In the US, the heart failure related re-hospitalisation rate is such an economic burden, that in October this year the Affordable Care Acts Hospital Readmission Reduction Program was instituted and includes a penalty system to incentivize hospitals to ensure their heart failure related rehospitalisation rates meet a defined benchmark rate of less than 24.7 percent at 30 days. If hospitals exceed this benchmark then they risk repayment of reimbursements as a penalty. As such, we believe any approach that allows hospitals to reduce heart failure related re-hsopitalisation will be actively supported by hospitals.
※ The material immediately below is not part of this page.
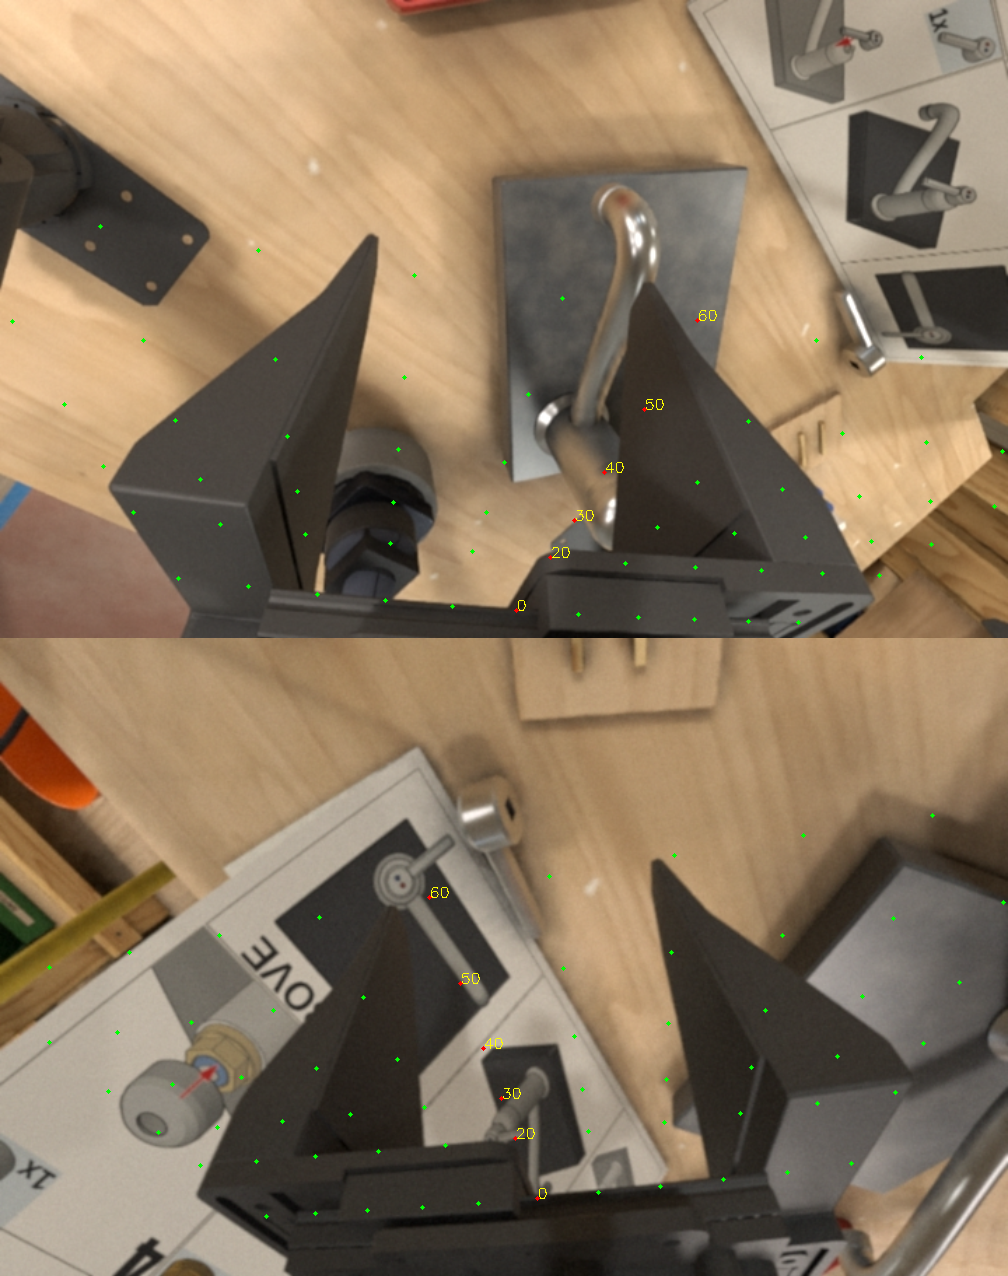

In our pilot study trial, at least 17 of the 20 patients had been hospitalized due to worsening heart failure in the year prior to receiving our implant. Post implant, the re-hospitalisation rate at 12 months was 15 percent. Reducing this clinical and economic burden is such a priority that the FDA have approved the primary endpoint for our clinical trial with the C-pulse device to be the demonstration of a reduction in hospitalization rate due to worsening heart failure or heart failure related mortality. Other cost effective benefits we believe the C-pulse device offers compared to Class IV devices is:

In our pilot study, the average number of days in hospital was nine compared to 19 for patients who received a Left Ventricular Assist Device (LVAD). Our average number included those patients who received the C-pulse device both via minimally invasive approach and via a thoracotomy (which is a more invasive and requires additional post-operative care). Those patients who receive the C-pulse device implanted in a minimally invasive manner only require approximately four days in hospital.

Our device is currently sold for US$59,000 while it's being evaluated in premarketing and post marketing clinical trials, which is significantly lower than Class IV devices such as LVAD devices which cost in the order of US$150,000 and is in excess of the medicare/payer reimbursement level for these devices/procedures ($130,000).